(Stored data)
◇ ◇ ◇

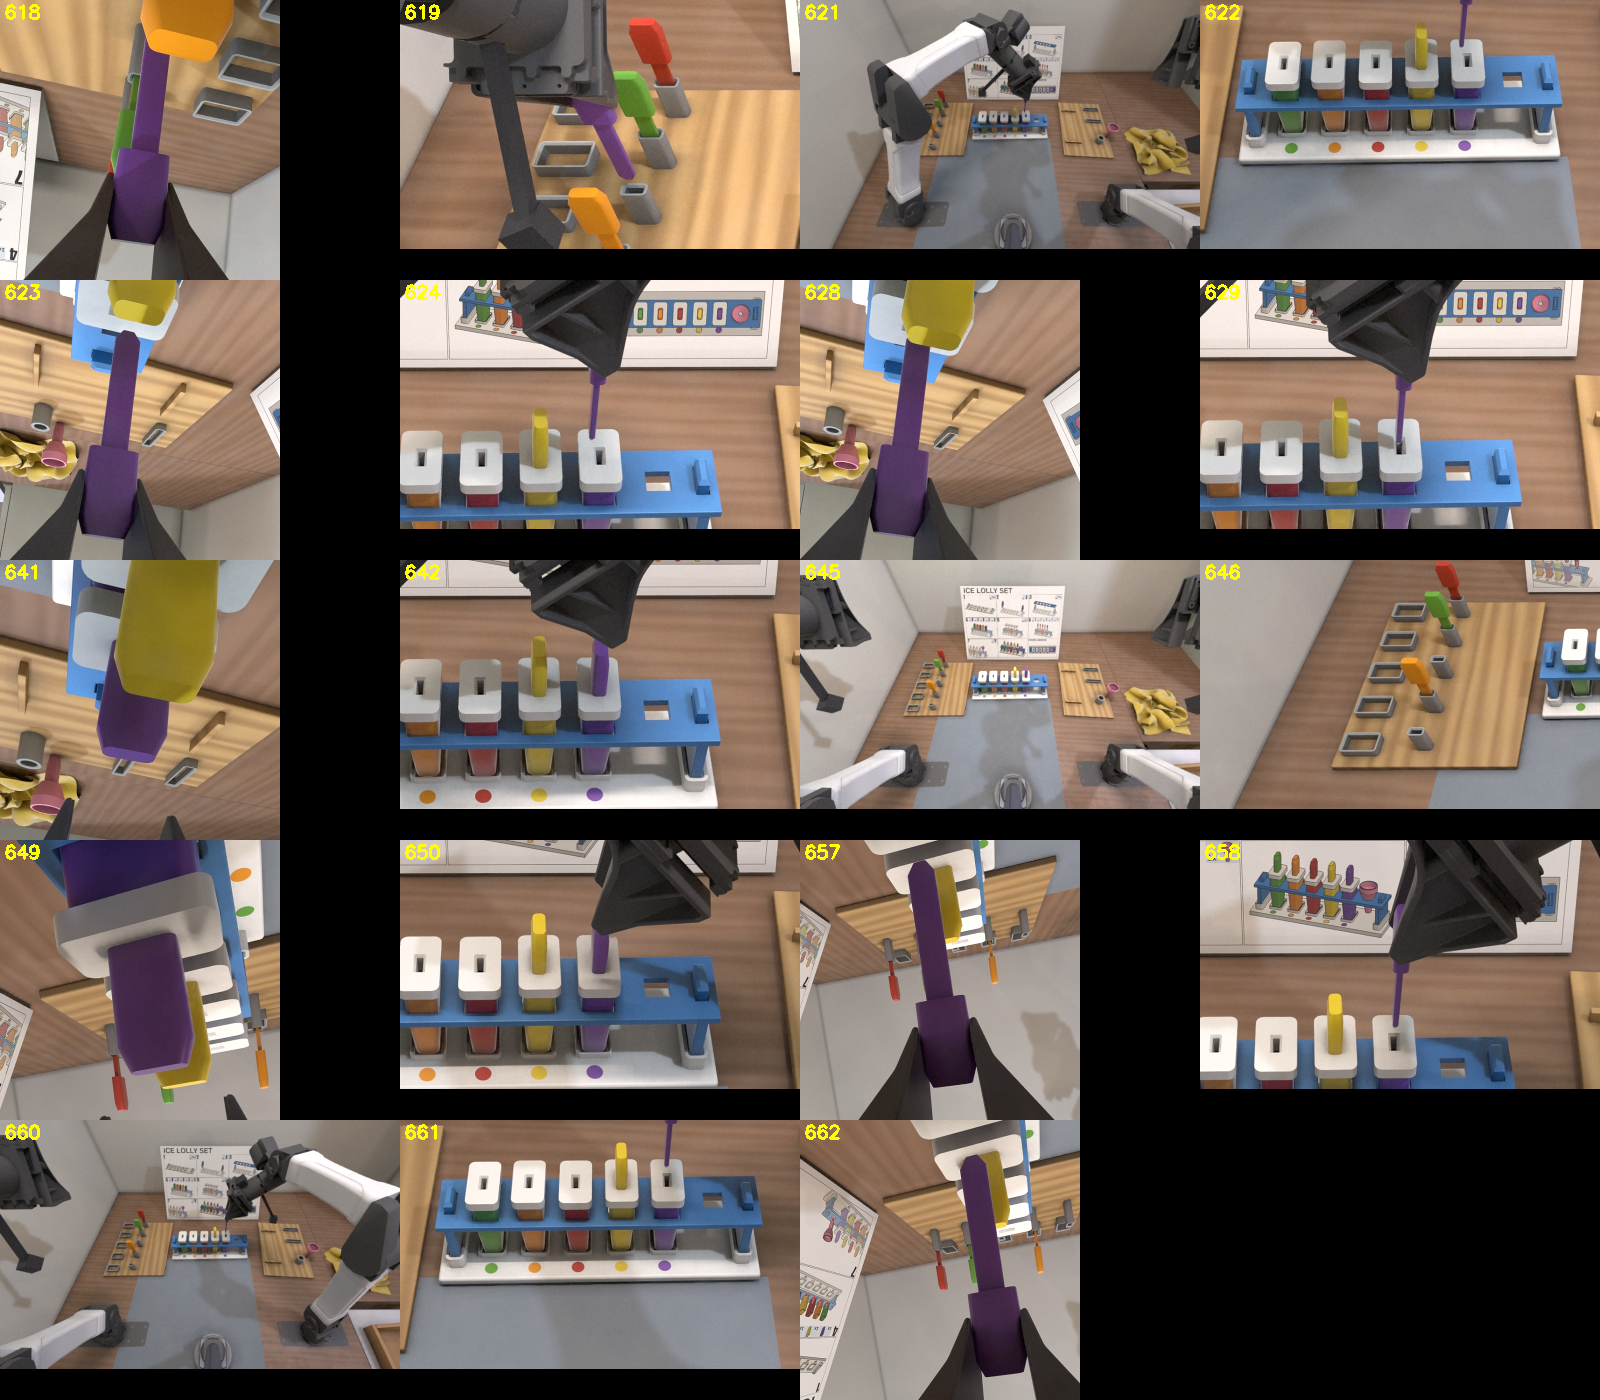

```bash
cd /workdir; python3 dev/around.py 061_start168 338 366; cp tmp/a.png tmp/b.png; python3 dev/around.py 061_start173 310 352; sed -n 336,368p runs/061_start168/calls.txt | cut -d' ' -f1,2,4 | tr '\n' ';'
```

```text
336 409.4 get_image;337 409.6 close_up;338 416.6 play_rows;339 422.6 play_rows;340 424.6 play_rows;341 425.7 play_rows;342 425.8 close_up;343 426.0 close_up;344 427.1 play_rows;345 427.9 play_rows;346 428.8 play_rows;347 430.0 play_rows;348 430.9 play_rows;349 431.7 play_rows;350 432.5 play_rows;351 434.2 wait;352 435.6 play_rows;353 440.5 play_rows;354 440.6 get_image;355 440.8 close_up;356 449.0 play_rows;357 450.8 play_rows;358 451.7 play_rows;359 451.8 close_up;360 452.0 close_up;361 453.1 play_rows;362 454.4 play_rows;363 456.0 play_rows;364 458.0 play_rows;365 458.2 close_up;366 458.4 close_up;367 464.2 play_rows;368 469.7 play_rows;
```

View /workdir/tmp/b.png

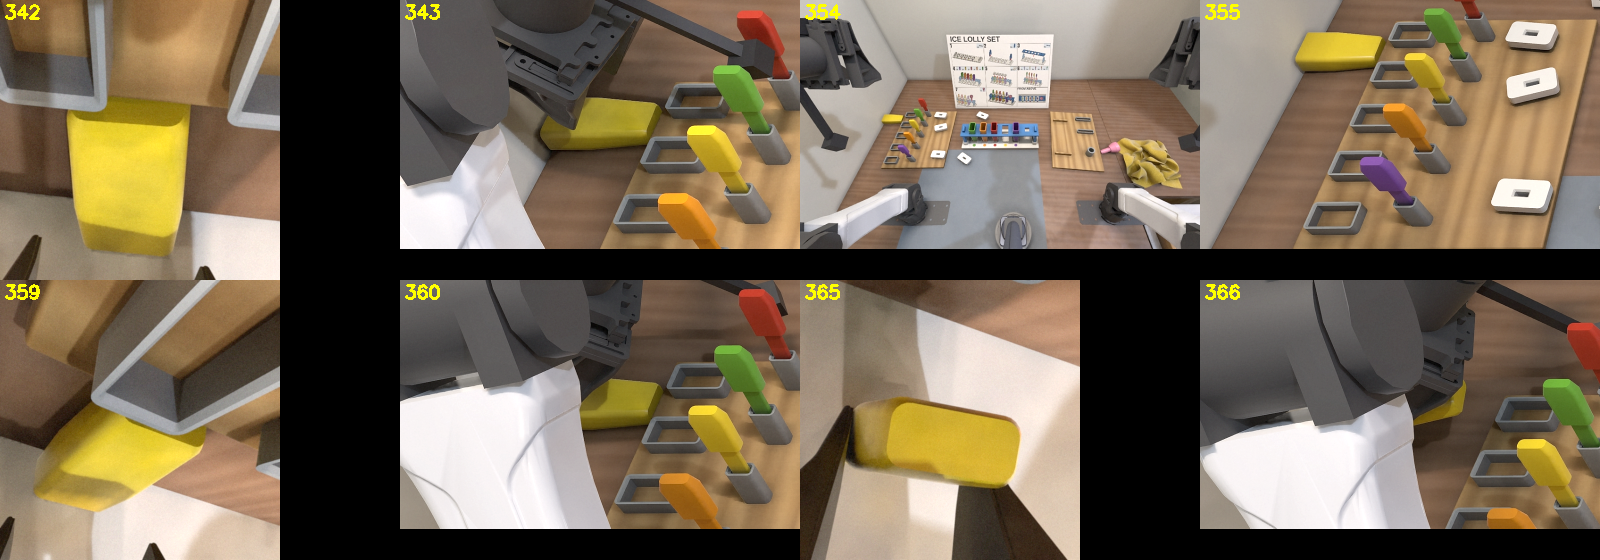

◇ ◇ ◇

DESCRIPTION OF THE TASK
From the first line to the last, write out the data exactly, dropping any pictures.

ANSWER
```bash
cd /workdir; python3 dev/around.py 061_start168 338 366; cp tmp/a.png tmp/b.png; python3 dev/around.py 061_start173 310 352; sed -n 336,368p runs/061_start168/calls.txt | cut -d' ' -f1,2,4 | tr '\n' ';'
```

```text
336 409.4 get_image;337 409.6 close_up;338 416.6 play_rows;339 422.6 play_rows;340 424.6 play_rows;341 425.7 play_rows;342 425.8 close_up;343 426.0 close_up;344 427.1 play_rows;345 427.9 play_rows;346 428.8 play_rows;347 430.0 play_rows;348 430.9 play_rows;349 431.7 play_rows;350 432.5 play_rows;351 434.2 wait;352 435.6 play_rows;353 440.5 play_rows;354 440.6 get_image;355 440.8 close_up;356 449.0 play_rows;357 450.8 play_rows;358 451.7 play_rows;359 451.8 close_up;360 452.0 close_up;361 453.1 play_rows;362 454.4 play_rows;363 456.0 play_rows;364 458.0 play_rows;365 458.2 close_up;366 458.4 close_up;367 464.2 play_rows;368 469.7 play_rows;
```

View /workdir/tmp/b.png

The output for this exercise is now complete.